Puppenstuben von 1900 bis heute sind von Sonntag, 30. November, an im Heimatmuseum Münchingen zu sehen. „Spiel-Räume | Spiel-Träume? Tür auf in die Ideale der Zeit – Puppenstuben von 1900 bis heute“ lautet der Titel der Ausstellung. Deutlich wird in der Schau, wie sich auch die Funktion der Puppenstube gewandelt hat: Vom Prestigeobjekt adeliger Haushalte über die Wertevermittlung der Pädagogik des 19. Jahrhunderts bis hin zum freien Entfaltungsspielzeug in der heutigen Zeit.
Ausstellung in Korntal-Münchingen Puppenstuben und Kaufmannsläden zeigen den Wandel der Zeit im Kleinen
Das Heimatmuseum Münchingen entführt die Besucher in Miniaturwelten. Sie verzaubert mit dem Charme detailgetreuer Spielfiguren und Spielzeug von einst.
Ausstellungseröffnung im Heimatmuseum
Die Ausstellung veranschaulicht die Entstehungsgeschichte der Puppenstuben, zeigt ihre Entwicklung im Wandel des Zeitgeistes auf und blickt auf Ideale und Entwicklungen der Zeit seit 1900. Neben den Puppenstuben sind Kaufmannsläden und Puppenküchen zu sehen.
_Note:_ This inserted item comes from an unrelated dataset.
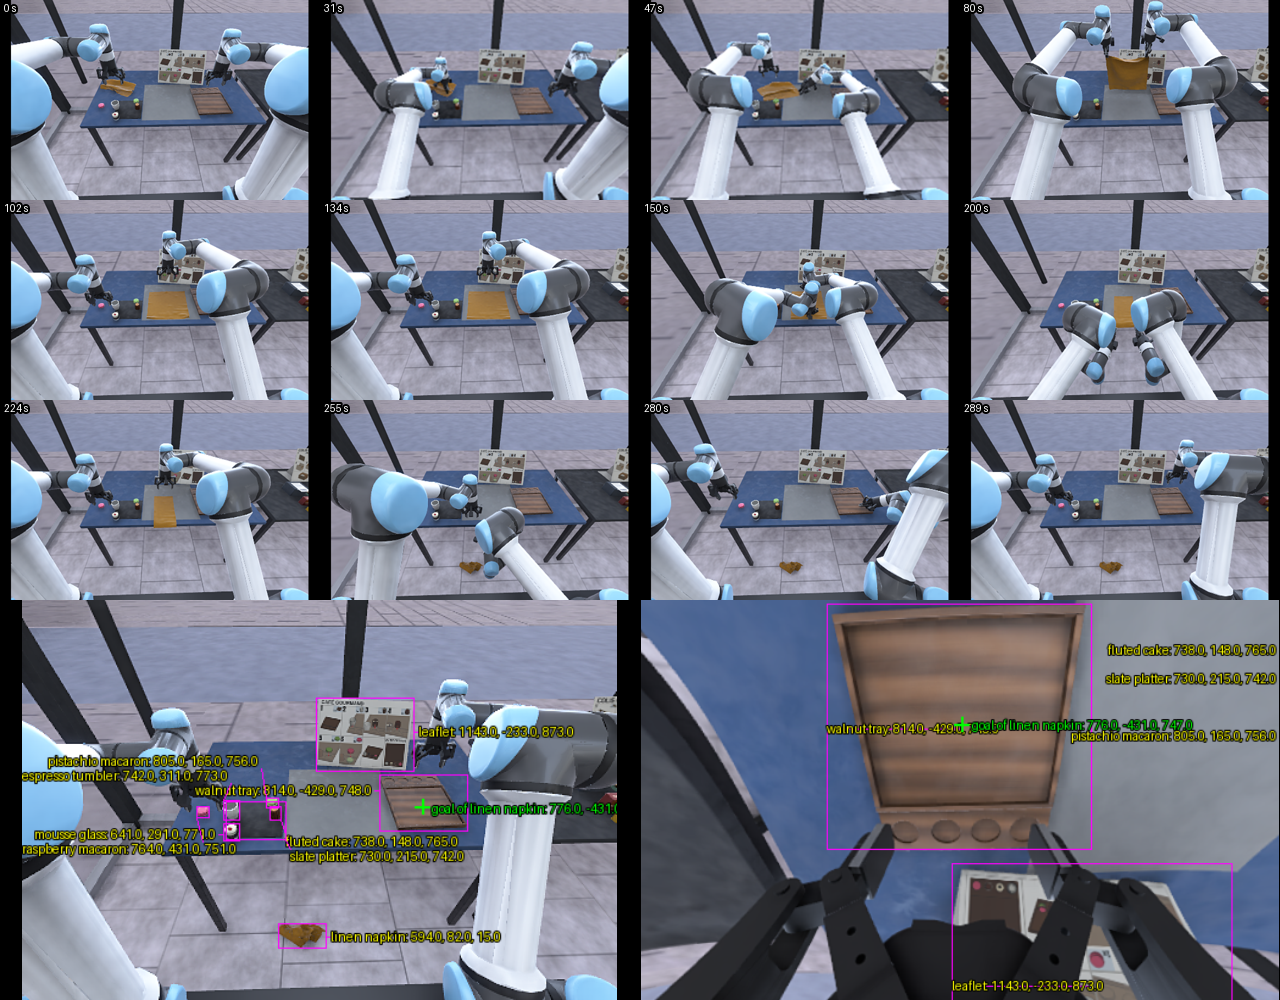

Die Ausstellungsstücke wurden zum Teil dem Museum gestiftet. Die Schau wird am Sonntag, 30. November, um 11 Uhr eröffnet.
Puppenmöbel erzählen Geschichte
Die gezeigten Objekte haben alle ihre eigenen Geschichten, die zum Teil in der Ausstellung nachzulesen sind. Da gibt es etwa Puppenmöbel, die aus einem Haus in Heilbronn stammen, das 1944 bei einem Bombenangriff komplett zerstört wurde – bis auf den Dachboden, er blieb unversehrt. Die Puppenmöbel hatten einst der Ur-Ur-Großmutter gehört und sind aus der Zeit um 1900. Das Leben in der Zeit etwas vor 1900 vermitteln wiederum Puppen mit Porzellanköpfen und Echthaar in zeittypischer Kleidung. Eine der männlichen Puppen trägt eine Uniform aus der Zeit des deutschen Kaiserreichs. Die Puppenkinder hingegen haben besondere Kindermöbel. Sie haben zudem selbst noch kleinere Spielzeugpuppen.
Eine Apotheke aus einem Kaufladen um 1880 ist zu sehen, ein Puppenhaus aus der Zeit um 1900 mit funktionierenden Küchengeräten inklusive Ofen und Kaffeemühle, manch Puppenküche verfügte sogar über einen Wasseranschluss für das Waschbecken. So wie sich die Darstellung wandelte, veränderte sich auch das Material: Kriegsfiguren aus Elastolin, Toilettenhäuschen aus Blech, später dann aus Plastik, günstig, austauschbar, bestellbar aus dem Versandkatalog. Die Ausstellung im Heimatmuseum, Kirchgasse 1, wird bis September 2026 zu sehen sein. Nach der Eröffnung ist sie sonntags von 11 bis 12 Uhr und 14 bis 17 Uhr, sowie dienstags von 15 bis 18 Uhr geöffnet.